Ultrabooks erreichen nicht die geforderte AkkulaufzeitUltrabooks machen zu schnell schlapp Die Inneren Werte der neuen Geräte-Klasse hat die Zeitschrift "Computerbild" (Heft 9/2012) nun in einem Test unter die Lupe genommen. Dank eingebauter SSD-Speicher wiesen die schicken Rechner ein recht flottes Arbeitstempo auf. Minuspunkte gab es jedoch für eine zu kurze Akkulaufzeit.

Großes Manko Akkulaufzeit

Angetrieben werden Ultrabooks von Intel-Prozessoren der Sandy-Bridge-Reihe, etwaige Pendants mit AMD-Prozessoren dürfen dagegen nicht Ultrabook heißen. Die in den Geräten verbauten Prozessoren dürfen maximal 17 Watt ihrer Leistung in Wärme umwandeln. Auch müssen alle Modelle WLAN-fähig und im zusammengeklappten Zustand höchsten 2,1 Zentimeter dick sein. Die Akkuleistung sollte fünf Stunden nicht unterbieten.

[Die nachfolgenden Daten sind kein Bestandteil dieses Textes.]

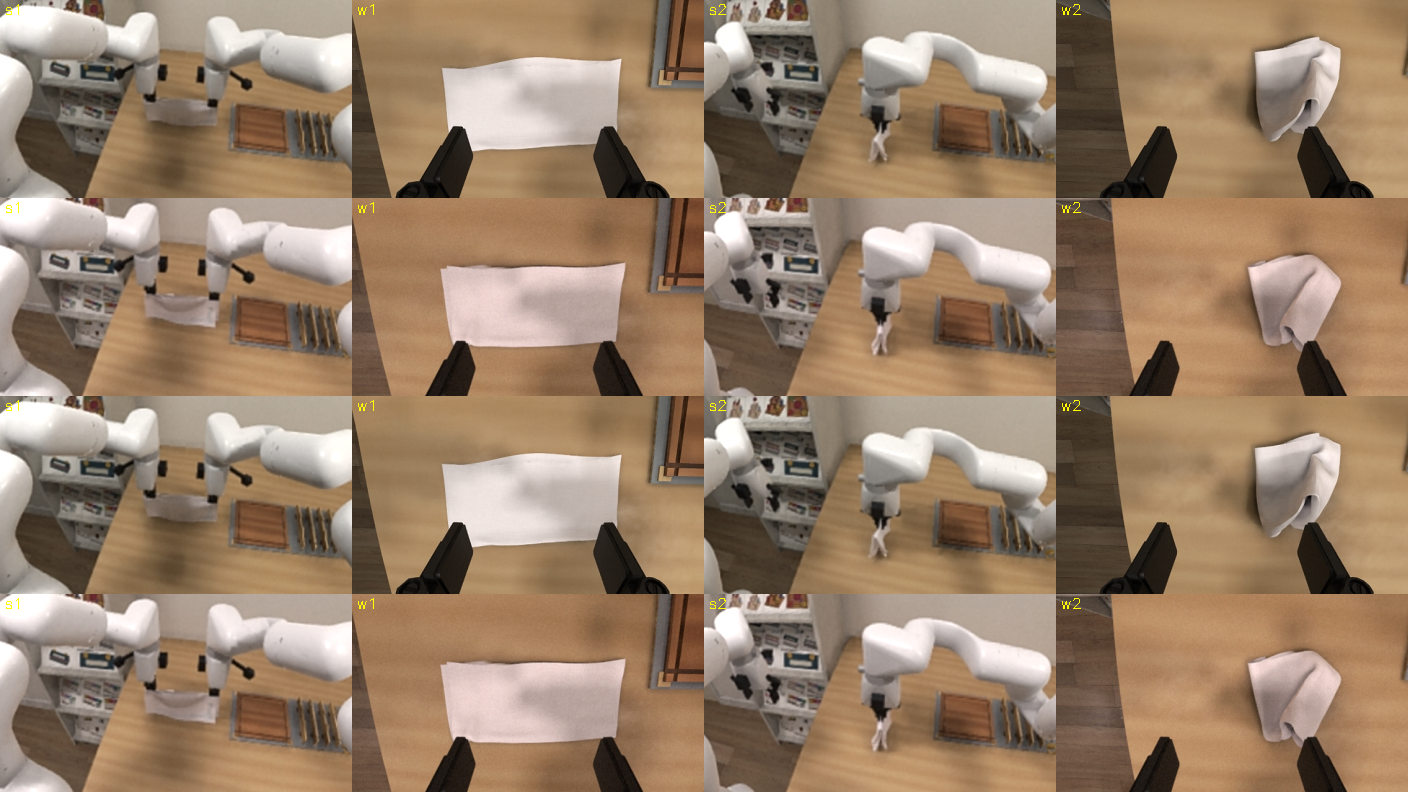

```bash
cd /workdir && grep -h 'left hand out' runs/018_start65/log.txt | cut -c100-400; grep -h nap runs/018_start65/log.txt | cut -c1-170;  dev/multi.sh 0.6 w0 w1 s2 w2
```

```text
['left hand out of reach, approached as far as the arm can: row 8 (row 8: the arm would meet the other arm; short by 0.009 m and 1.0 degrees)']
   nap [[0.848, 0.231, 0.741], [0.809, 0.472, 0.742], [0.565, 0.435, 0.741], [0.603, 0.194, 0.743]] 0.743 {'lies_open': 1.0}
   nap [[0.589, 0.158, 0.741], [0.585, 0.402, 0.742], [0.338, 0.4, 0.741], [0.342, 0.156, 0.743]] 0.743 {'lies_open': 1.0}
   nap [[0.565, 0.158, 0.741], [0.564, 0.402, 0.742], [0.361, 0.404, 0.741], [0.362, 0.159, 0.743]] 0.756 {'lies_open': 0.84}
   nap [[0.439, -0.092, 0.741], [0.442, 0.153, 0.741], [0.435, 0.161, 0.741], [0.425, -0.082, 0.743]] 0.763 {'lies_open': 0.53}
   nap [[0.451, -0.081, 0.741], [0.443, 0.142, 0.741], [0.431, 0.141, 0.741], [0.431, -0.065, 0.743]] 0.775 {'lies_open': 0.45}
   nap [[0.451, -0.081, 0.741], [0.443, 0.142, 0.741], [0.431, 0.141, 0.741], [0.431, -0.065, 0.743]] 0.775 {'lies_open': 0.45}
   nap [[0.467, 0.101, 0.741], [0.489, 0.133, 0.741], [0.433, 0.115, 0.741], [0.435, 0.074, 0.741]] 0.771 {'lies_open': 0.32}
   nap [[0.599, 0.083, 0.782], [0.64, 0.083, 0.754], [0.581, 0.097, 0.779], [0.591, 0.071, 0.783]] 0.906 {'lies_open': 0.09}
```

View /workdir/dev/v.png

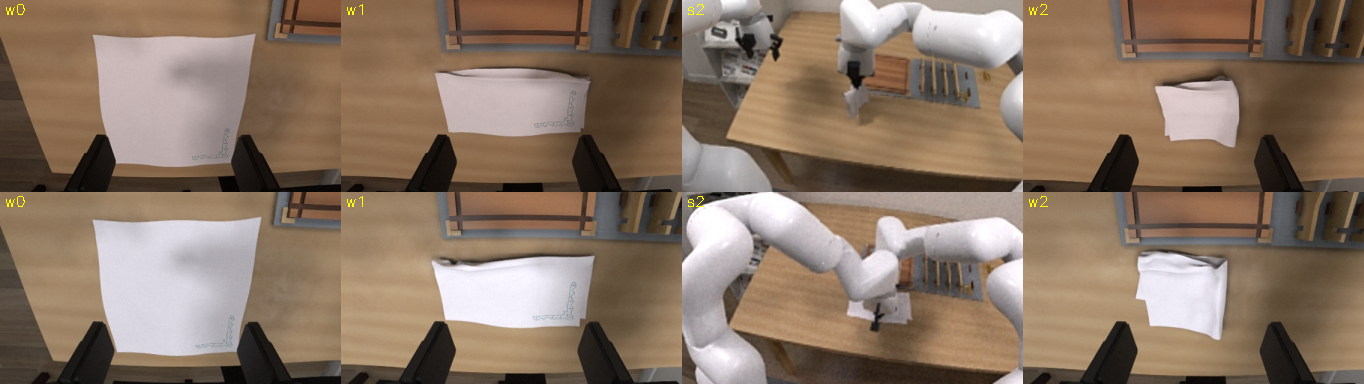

Weil die von Computerbild getesteten Geräte alle auch mit SSDs ausgestattet waren, wiesen alle Ultrabooks ein hohes Arbeitstempo auf. Sie sind damit deutlich schneller als Netbooks oder Einsteiger-Notebooks. Mit dem Arbeitstempo von Oberklasse-Notebooks könnten Ultrabooks allerdings nicht mithalten, bilanzierten die Tester. Für grafisch aufwendige Spiele taugen die Geräte ebenfalls nicht. Zudem müssen Käufer auf einen DVD-Brenner sowie viele Anschlüsse verzichten. Größtes Manko jedoch sei, dass kein Gerät die von Intel vorgegebene Akkulaufzeit von fünf Stunden erreichte, berichten die Tester.

Sieger wurde das Portégé Z830-10K von Toshiba für rund 1 200 Euro. Es punktete mit hohem Arbeitstempo, entspiegeltem Display, Tastenbeleuchtung und UMTS. Nur der SSD-Speicher mit 120 GB war nach Ansicht der Tester etwas zu klein. Das überzeugendste Design mit Alu-Gehäuse und klaren Linien weist nach Einschätzung der Tester das MacBook Air von Apple für rund 1 199 Euro auf. Die Geräte von Acer, HP und Samsung landeten beim Thema Design auf den letzten Plätzen.